J.L : Je n'ai jamais eu de problèmes avec çà. Notre offre est très différente et il y a de la place pour ces deux conceptions de la coiffure. Comme en restauration, il y a les inconditionnels des chaînes de Bistrots ou de Brasseries et ceux qui préfèreront toujours leur restaurant traditionnel de quartier. Parfois, ce sont d'ailleurs les mêmes qui passent de l'un à l'autre au gré de leurs envies ou de leur humeur. Je pense qu'aujourd'hui, mes clientes demandent d'être bien coiffées, c'est le minimum, mais elles veulent aussi un moment de détente, de bien-être. Et surtout une complicité souvent affective de part et d'autre. Je suis resté fidèle à ce quartier depuis plus de 25 ans et bien connaître ses clients et leurs attentes, croyez-moi, c'est un atout énorme. Personne n'aime retourner dans un endroit où le personnel bouge et ne le connait pas.

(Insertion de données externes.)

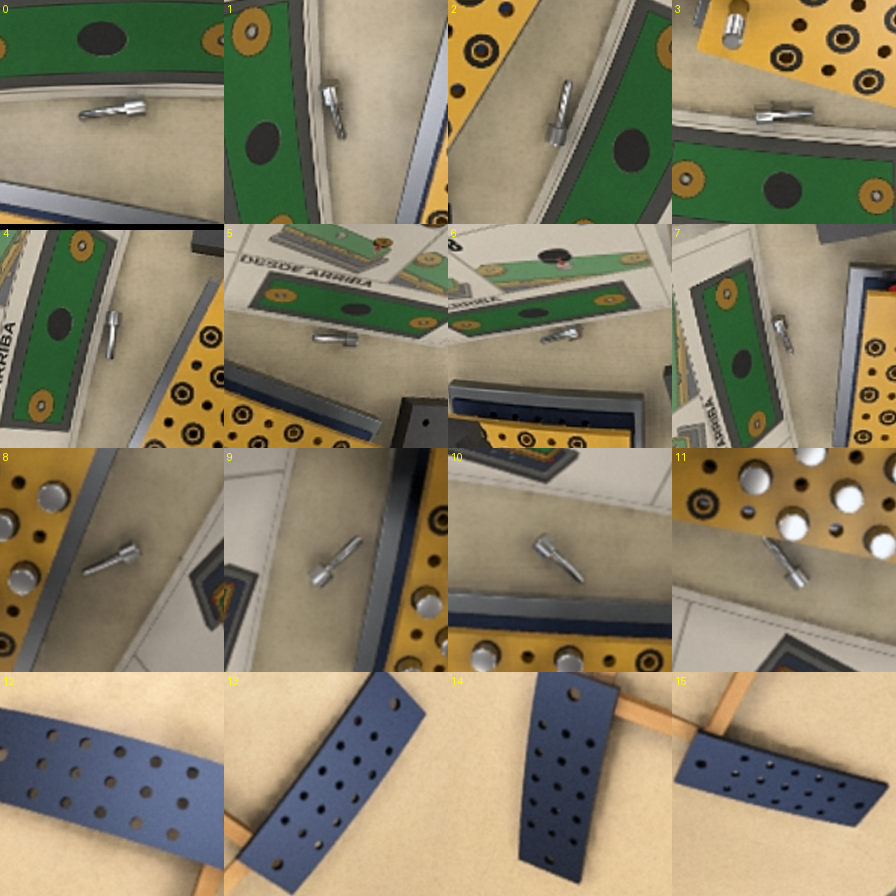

J.12e : Vous proposez depuis quelques temps le fameux lissage brésilien et beaucoup de nouveaux produits très haut de gamme. Auriez-vous décidé d'être un salon « tendance » ?

J.L : Bien sûr, je veux proposer à mes clientes et à mes clients ce qui se fait de mieux. Vous savez, et j'en reviens au parallèle culinaire, vous pouvez être le meilleur cuisinier du monde, si vos produits sont médiocres, le plat sera également médiocre pour ne pas dire raté. Je travaille beaucoup avec Revlon Professional qui pour moi est la Rolls de la couleur et de la permanente mais aussi avec Tigi dont les shampooings et les soins sont remarquables. Le lissage brésilien permet aux femmes qui frisent trop de retrouver un volume plus sage et un cheveu lissé d'une texture et d'un toucher incomparable sans traitement agressif. Elles sortent d'ici transformées mais sans avoir perdu leur personnalité. Cà, c'est notre travail ! Avez-vous déjà croisé dans un miroir le regard d'une femme que vous avez rendu encore plus belle et séduisante ? C'est un plaisir très supérieur à beaucoup d'autres et lorsque je peux surprendre parfois ce regard, alors je me dis que j'ai bien fait mon travail.

J.12e : Une dernière question. La couleur, la coupe, les mèches... selon vous, quel est le plus important ?

J.L : Tout celà est important. La couleur, les mèches éclairent le visage et donnent du relief, de l'éclat. Mais la pierre angulaire, c'est la coupe ! Aujourd'hui - sauf exception très à la marge - toutes les femmes ou les hommes sortent bien coiffés d'un salon. Mais une très bonne coupe doit permettre de se recoiffer seul et facilement tous les jours. J'ajouterais même qu'une coupe réussie peut se décliner au coiffage en 3 ou 4 versions différentes. Une femme peut porter la plus belle robe du monde, si elle est mal coiffée, c'est une catastrophe. Je ne suis pas certain que l'inverse soit aussi vrai.